15 March 2006

A "Crash" Moment -- Part Two

Last week, I wrote about an incident that happened to me at a gasoline station that put me in a moment from the movie "Crash." I asked for input about what you would have done in a similar situation. Between replies here at JAC and in conversation with others, I was surprised that pretty much everyone would have done just as I did: shut up and say nothing.

I don't know how I feel about that: good, because others would have acted as I did; bad, because I still think it was the wrong thing to do.

Unfair treatment of others -- racism, sexism, sexual orientation discrimination, ageism and all the others -- is just wrong. And wrongs are not righted by silence.

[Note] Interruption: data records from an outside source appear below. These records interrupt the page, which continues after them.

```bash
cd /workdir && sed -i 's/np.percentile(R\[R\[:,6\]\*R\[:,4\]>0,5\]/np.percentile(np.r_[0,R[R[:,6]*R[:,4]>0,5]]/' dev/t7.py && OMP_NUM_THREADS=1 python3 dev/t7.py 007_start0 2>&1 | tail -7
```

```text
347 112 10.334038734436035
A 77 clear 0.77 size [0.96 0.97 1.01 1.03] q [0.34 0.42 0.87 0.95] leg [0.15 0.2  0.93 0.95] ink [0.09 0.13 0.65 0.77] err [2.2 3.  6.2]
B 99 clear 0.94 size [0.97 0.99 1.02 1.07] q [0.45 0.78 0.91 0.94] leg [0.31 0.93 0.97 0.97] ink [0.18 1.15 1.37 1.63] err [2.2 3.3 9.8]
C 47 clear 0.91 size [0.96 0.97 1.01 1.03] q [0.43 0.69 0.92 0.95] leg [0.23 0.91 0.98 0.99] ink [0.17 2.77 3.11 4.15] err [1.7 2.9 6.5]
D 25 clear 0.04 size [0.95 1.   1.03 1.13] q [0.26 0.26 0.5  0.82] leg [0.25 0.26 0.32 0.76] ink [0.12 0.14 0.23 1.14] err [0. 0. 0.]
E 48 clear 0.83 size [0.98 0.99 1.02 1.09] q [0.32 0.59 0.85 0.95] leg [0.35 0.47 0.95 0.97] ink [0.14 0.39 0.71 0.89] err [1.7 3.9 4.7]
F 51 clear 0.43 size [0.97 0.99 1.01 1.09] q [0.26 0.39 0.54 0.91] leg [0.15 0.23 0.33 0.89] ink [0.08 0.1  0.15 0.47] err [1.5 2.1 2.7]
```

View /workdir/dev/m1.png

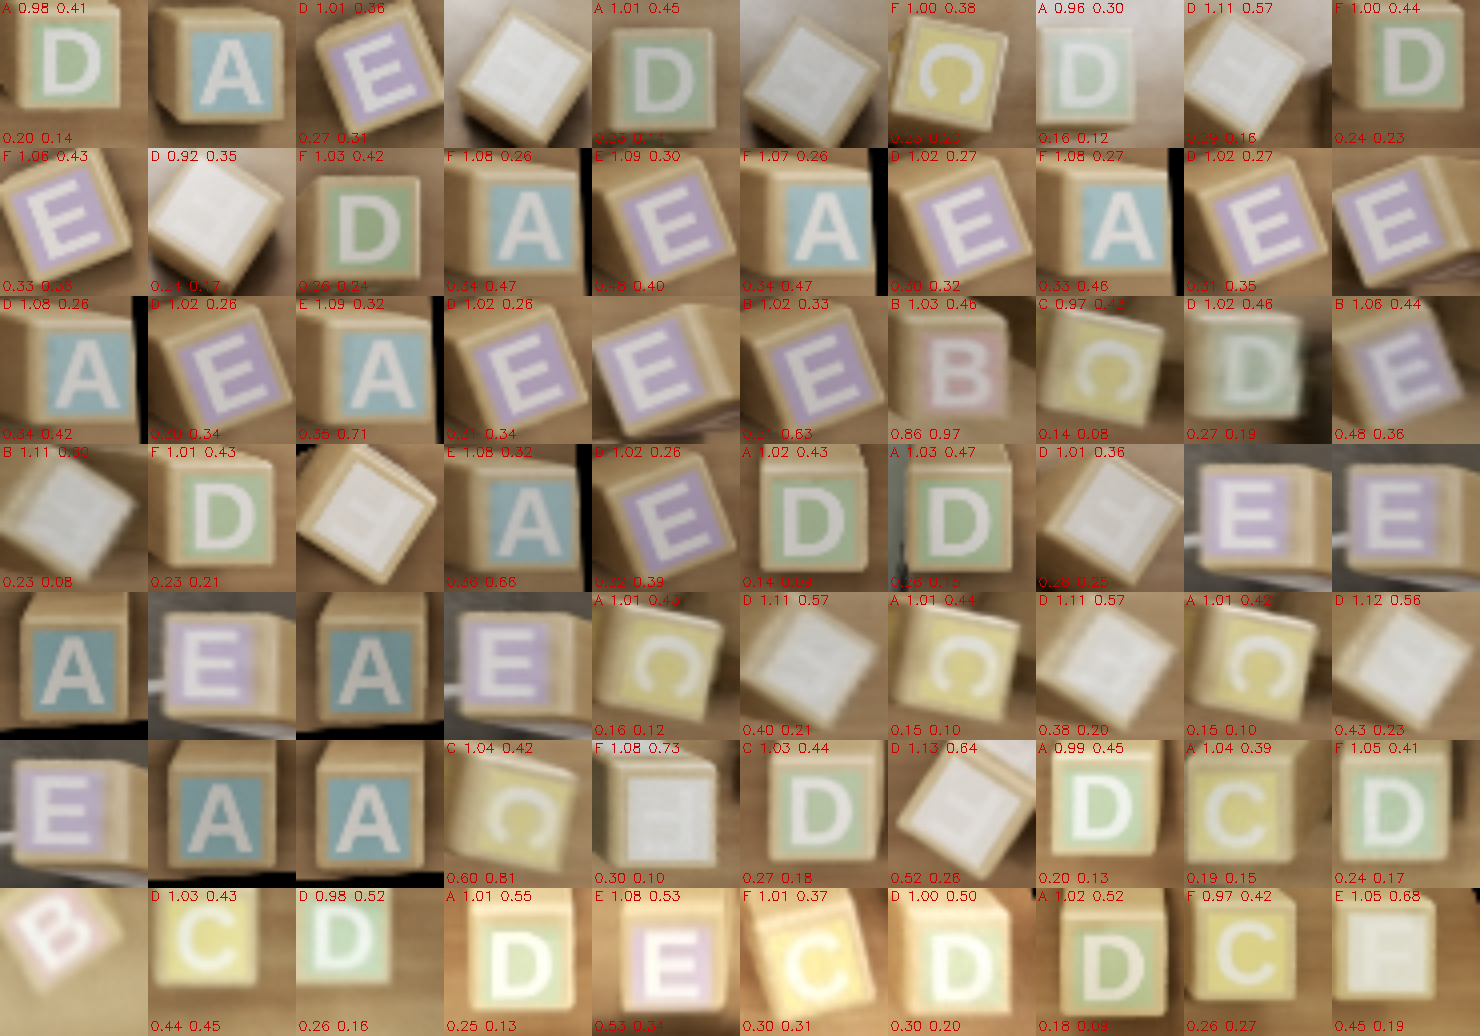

Every time something like that happens to me, I marvel at the bravery of those people in history who stood up (or, in the case of Rosa Parks, sat down) and refused to allow discrimination to continue.


Mass Bradley said...

At The Risk Of Aienating Any and All Pals Who May Read This:
I was a fat kid, and I was beaten up by every bully in the county from when I was 9 until 15 or so.
I was BEATEN. Bloody noses, thrown into mudpuddles, pantsed, wedgied, the whole agonizing bit.
I was too fat to run, and too mortified to defend myself with any success..
These beatings, often lasting 5 to 10 minutes, I guess, were sometimes within several yards of adults--bus drivers, neighbors, sub teachers, shopkeepers.
They NEVER intervened.
Nor did my folks.
These were role-models, people who should have STOPPED evil things from happening.
I never understood why no-one helped. I began to think their silence was tacit confirmation that I was a worthless piece of shit that had no right to my self or my property or my security.
Their silence equalled agreement.
It took me sooo many years of therapy to unravel that behavior, and to realize APATHY or whatever form of doing NOTHING is the WORST CHOICE YOU CAN MAKE.
If you are feeling unsafe and don't want to put yourself at risk while another human is being hurt, OK, but RUN AND GET HELP from someone who WILL.
Sometimes all it takes is a shout of "HEY! I'm calling the cops!" or anything that will stop churlish behavior.
Often just a "May I help you out here, sir?" will shame the aggressor into backing down.
I REALIZE THIS STRAYS FROM YOUR ORIGINAL INTENT. (Forgive the all-caps; I just want all to know that I know that beating someone is VERY different from snarky remarks.)
I realize this has Little or Nothing to do with being mean to a change-addled immigrant cashier.
But it is a reeeeally slipery-slope, and the fact that that guy said he'd cheat her was really a frustrated man giving himself permission to possibly do something unkind the next time, like it was a "dress rehearsal" for future behavior...
Please forgive my hijacking this thread.
I am NOT a professional victim.
I would most certainly intervene, however, because I've seen too much random anger escalate so quickly.
I will watch your back; please watch mine, too?
Bullies beware! I'm Batman!
(I always wanted to say that!)
Thank you for letting me vent, Chris

Roy said...

Late comment here.
There is always a middle ground.
Things that seem the same are quite often not.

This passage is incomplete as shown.